Target’s strong brand recognition and presence in the North American market created a loyal customer base and is the cornerstone to its overall success. Greater focus on differentiating its product offerings with superior merchandise, compared to Wal-Mart, enhanced brand value gave an advantage in price positioning. Contributing to these factors is the recognition of current market opportunities, such as the focus on smaller stores, growing expansion of the Pfresh grocery section, international expansion into Canada, and continued innovations of Target’s website.

However, the retailer’s few weaknesses are its extreme dependency on products from China, lack of presence in the international market and higher prices compared to its competitor Wal-Mart. Increased regulations on credit cards, product similarities, stronger rivalry from smaller drug stores offering produce, and lower consumer spending are some of the outside threats Target encounters.

As with most retail businesses, Target’s revenue strongly depends on the country’s Gross Domestic Product (GDP) as well as consumers’ Disposable Personal Income (DPI). Annual percentage change for GDP fell from 4.95% to negative 1.74% from 2006 to 2009 respectively; DPI declined from 5.12% to 0.75% for the same time period. This economic downturn is reflected in Target’s slow annual revenue growth of 2.30% in 2008 and a merely 0.88% increase in 2009. As GDP and DPI strengthened in 2010, Target was able to capture a revenue increase of 3.71% for the same year.

International Expansion: Canada

Due to strong competition from other retail discount stores, online retailers and smaller drug stores, the growth potential for Target is unequivocally costly. Management plans to renovate current stores to expand the Pfresh produce segment, and invest in future smaller stores with capital expenditures estimating to $2.5 billion in 2011. Target is moving into the Canadian market. With its first international move, it entered into a commitment on January 2011 to purchase leasehold interests in 220 sites from Zeller Inc. for C$1,825 million, with payments due in May and September 2011.
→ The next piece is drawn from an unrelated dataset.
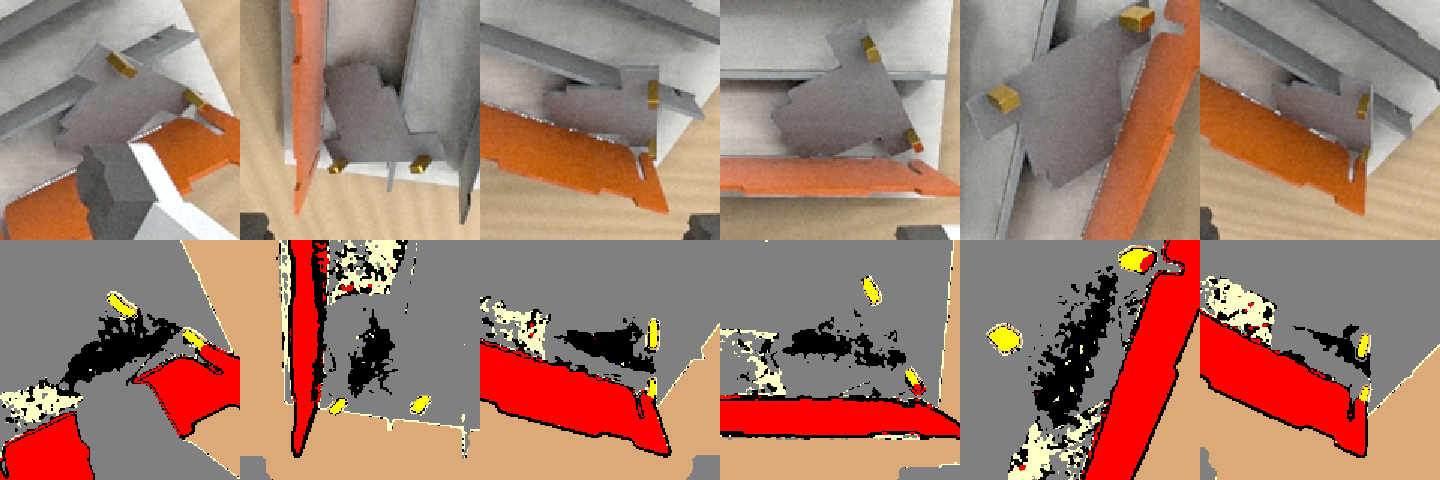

The company is expected to open 100 to 150 new Target stores, primarily in 2013 with additional expected renovation costs of C$1 billion. This will further increase TGT’s capital expenditures and slow the firm's share buyback program, according to management. Furthermore, management predicts to increase annual dividends and expects sales to reach over $100 billion and to double its EPS by 2016/2017 as a result of the 5% rewards program and enhanced Pfresh segment.

Competitor Wal-Mart Stores announced at the beginning of 2011 to reduce prices for fruits and vegetables, as well as committing to build a number of smaller “Express stores”. A direct result of rigorous market testing resulted in the “Wal-Mart To- Go” program, allowing customers to order products through Wal-Mart’s website, and have them delivered to their front doors. Smaller front stores such as Walgreen (WAG) and CVS are also moving towards offering broader grocery products to its customers.

Disclosure: I have no positions in any stocks mentioned, and no plans to initiate any positions within the next 72 hours.